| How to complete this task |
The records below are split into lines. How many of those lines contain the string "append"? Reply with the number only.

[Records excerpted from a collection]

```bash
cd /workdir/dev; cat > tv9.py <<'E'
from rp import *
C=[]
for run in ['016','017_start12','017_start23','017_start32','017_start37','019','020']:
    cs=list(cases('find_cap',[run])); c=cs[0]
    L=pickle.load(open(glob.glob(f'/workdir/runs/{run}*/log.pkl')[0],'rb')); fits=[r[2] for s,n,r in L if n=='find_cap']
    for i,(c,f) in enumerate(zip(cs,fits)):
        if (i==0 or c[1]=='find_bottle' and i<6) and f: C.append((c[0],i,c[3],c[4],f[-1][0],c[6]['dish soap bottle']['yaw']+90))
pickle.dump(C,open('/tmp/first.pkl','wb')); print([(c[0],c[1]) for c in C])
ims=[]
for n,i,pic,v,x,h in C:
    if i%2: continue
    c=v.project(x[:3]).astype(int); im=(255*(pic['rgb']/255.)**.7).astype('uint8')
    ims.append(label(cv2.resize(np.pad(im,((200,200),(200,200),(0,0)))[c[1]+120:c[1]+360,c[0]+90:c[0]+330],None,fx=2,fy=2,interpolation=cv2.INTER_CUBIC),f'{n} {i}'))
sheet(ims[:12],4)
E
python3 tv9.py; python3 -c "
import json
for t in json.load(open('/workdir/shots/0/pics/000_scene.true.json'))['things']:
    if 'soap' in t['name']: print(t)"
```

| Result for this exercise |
2